The research gap is real. A 2026 study published in the Proceedings of the 1st Workshop on Linguistic Analysis for Health (HeaLing 2026) in Rabat, Morocco, by Chaimae Abouzahir, Congbo Ma, Nizar Habash, and Farah E. Shamout, found a "persistent language-driven performance gap" between Arabic and English LLMs on medical question answering, with Arabic performance getting worse as task complexity increases. That study is the most-cited Arabic LLM evaluation paper of the past quarter and is shaping how MENA labs now benchmark their models.
By The Numbers
- 2026: designated Year of AI by the Saudi Cabinet, endorsed by Crown Prince Mohammed bin Salman
- 14th: Saudi Arabia's 2025 Global AI Index ranking, leading the Arab world in AI model development
- $9.1 billion: cumulative AI company funding tracked across Saudi Arabia in recent years
- 480 MW: capacity of SDAIA's Hexagon Data Centre in Riyadh, the world's largest government-run AI compute facility
- 11,000 plus: AI specialists trained under Saudi Arabia's national workforce push; SAMAI programme reached 1 million participants
This is a strategic milestone. It signals that Saudi Arabia is moving from consuming foreign AI to building domestic Arabic AI at scale.
Arabic AI is no longer one project in one country. It is a regional stack with infrastructure in Riyadh, institutions in Abu Dhabi, applied vertical labs in Dubai, and research in Rabat.
Where The Arabic AI Stack Sits Today
The Arabic AI landscape heading into mid-2026 is now legible. Saudi's Humain is building the sovereign model layer. MBZUAI and TII continue to lead on published model research, with the Jais and Falcon families. Dubai is delivering vertical Arabic AI applications across media and healthcare.
Morocco's research community, anchored by the Rabat-based medical-LLM evaluation work, is setting benchmarks. Qatar's ethics code is shaping governance.
| Country | Lead Entity | Specialism | 2026 Milestone |
|---|---|---|---|
| Saudi Arabia | SDAIA, Humain | Sovereign models, compute | Year of AI declaration |
| UAE | TII, MBZUAI, Inception | Foundation models | Falcon-H1 Arabic lead |
| Qatar | QCRI, Fanar | Research, ethics | Binding ethics code |
| Morocco | UM6P, research labs | Medical LLMs, evaluation | HeaLing 2026 workshop |
What to Watch Next
Three things will determine whether the Year of AI label holds up.
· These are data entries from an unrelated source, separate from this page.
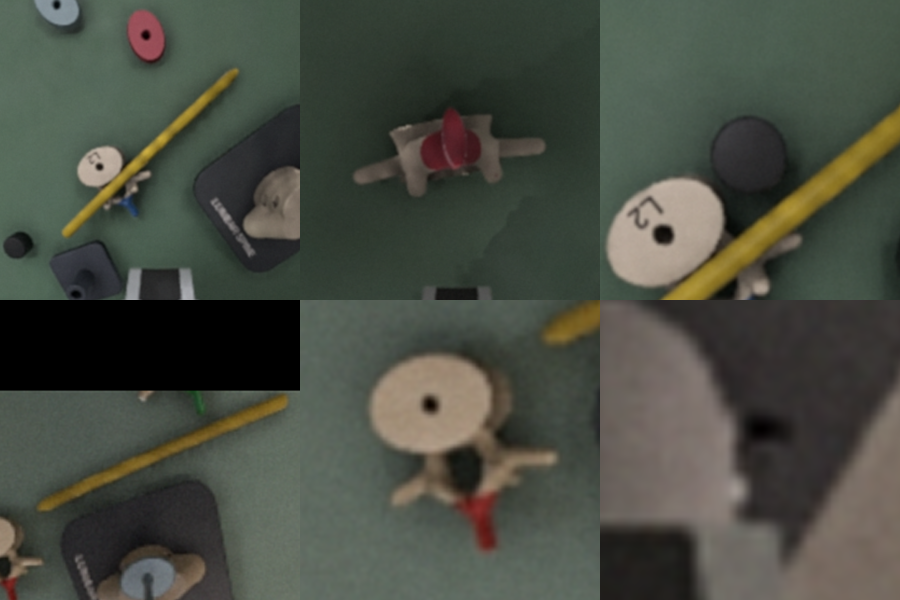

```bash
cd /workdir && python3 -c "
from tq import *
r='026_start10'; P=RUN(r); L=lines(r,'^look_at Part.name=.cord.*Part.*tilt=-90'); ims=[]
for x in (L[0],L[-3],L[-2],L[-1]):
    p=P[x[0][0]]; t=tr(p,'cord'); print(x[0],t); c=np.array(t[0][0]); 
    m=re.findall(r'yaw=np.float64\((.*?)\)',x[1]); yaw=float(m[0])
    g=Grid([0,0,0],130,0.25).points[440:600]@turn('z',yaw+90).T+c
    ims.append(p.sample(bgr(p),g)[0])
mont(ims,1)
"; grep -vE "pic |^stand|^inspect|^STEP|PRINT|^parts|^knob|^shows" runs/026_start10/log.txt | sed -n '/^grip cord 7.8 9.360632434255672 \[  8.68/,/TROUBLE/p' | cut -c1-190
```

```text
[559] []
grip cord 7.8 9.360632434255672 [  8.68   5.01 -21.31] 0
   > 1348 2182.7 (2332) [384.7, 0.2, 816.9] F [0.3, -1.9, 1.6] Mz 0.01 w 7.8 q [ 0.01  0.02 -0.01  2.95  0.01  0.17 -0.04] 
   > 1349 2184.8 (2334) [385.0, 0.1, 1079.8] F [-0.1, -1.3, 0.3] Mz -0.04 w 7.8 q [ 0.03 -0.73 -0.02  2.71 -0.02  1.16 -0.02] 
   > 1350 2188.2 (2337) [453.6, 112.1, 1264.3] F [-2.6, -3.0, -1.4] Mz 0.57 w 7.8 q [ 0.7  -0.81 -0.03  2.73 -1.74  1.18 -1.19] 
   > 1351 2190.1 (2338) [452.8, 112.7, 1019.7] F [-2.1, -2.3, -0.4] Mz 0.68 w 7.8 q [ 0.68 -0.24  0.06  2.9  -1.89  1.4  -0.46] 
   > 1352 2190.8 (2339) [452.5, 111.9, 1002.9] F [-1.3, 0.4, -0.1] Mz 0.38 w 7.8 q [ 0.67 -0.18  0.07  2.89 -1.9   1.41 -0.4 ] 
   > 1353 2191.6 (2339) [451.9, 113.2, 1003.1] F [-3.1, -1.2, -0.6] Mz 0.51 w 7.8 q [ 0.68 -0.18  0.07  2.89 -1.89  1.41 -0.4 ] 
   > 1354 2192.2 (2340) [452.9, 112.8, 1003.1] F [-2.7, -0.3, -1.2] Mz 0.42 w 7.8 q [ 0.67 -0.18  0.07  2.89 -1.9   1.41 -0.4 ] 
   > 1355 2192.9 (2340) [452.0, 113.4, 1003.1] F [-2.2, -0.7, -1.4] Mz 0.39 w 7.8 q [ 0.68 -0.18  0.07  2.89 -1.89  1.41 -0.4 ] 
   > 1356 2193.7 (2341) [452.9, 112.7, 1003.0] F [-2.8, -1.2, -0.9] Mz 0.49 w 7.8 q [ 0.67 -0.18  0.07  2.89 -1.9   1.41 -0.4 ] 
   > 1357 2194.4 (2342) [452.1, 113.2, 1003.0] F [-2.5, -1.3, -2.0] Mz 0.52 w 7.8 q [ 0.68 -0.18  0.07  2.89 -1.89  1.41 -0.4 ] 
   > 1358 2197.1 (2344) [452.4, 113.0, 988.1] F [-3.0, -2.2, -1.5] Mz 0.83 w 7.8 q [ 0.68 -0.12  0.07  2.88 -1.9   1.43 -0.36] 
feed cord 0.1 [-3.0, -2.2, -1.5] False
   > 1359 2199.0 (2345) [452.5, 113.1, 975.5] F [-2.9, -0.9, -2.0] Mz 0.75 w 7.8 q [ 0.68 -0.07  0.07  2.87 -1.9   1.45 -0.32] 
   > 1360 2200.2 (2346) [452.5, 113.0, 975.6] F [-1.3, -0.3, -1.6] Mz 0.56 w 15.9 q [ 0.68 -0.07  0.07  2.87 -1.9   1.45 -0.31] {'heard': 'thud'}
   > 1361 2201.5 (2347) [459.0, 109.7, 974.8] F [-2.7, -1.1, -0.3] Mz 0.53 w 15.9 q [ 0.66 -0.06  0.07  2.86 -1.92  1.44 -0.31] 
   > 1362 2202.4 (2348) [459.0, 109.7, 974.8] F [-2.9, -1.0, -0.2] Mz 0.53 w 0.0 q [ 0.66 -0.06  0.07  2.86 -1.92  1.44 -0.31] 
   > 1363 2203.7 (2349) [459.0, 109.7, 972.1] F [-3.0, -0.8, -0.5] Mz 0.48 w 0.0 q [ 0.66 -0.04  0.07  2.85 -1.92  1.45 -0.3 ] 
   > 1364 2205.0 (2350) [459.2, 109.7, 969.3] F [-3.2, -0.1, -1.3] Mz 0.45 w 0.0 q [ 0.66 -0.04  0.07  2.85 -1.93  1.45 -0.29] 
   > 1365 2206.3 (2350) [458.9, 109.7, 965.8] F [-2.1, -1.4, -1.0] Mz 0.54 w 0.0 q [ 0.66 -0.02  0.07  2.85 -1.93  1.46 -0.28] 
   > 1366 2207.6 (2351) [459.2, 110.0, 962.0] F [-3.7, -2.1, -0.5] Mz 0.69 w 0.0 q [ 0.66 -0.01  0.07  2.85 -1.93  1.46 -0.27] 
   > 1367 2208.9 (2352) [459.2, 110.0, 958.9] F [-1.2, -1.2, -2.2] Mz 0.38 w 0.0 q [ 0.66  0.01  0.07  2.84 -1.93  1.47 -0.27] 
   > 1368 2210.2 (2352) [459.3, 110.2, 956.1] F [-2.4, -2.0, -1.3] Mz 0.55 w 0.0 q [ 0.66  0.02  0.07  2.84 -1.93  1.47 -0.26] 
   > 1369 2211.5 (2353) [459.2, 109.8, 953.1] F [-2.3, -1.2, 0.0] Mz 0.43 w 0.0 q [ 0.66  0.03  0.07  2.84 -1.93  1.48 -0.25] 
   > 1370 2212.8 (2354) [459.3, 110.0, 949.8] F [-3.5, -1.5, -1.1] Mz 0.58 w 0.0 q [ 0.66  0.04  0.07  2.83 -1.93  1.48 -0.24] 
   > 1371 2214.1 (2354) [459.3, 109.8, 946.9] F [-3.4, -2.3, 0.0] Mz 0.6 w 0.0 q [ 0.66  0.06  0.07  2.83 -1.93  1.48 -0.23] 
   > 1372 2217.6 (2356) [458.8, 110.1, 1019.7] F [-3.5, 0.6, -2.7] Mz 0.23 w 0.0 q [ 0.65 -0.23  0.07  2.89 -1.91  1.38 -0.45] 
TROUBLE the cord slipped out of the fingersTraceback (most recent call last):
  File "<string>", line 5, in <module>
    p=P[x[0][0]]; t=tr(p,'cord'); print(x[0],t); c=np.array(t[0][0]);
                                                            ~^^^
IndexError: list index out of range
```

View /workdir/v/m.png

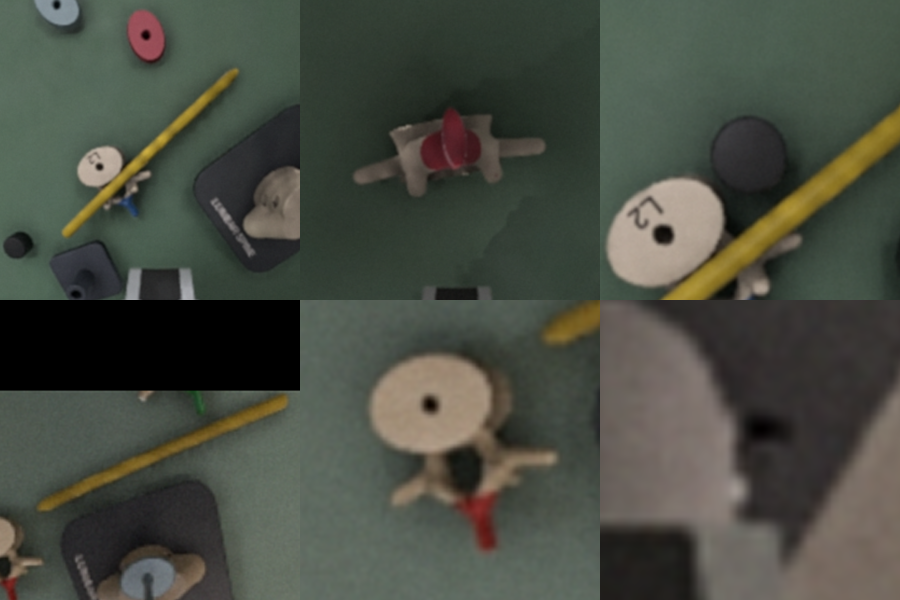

First, does Humain ship a flagship Arabic LLM that outperforms the current Falcon and Jais leaders on regional benchmarks? Second, does SAMAI actually scale to its million-participant target with meaningful completion rates, or does it become headline-driven enrolment? Third, does the infrastructure layer, Hexagon plus the 40 co-location sites plus Microsoft's Q4 launch, deliver the latency and cost advantages it promises to model developers outside government?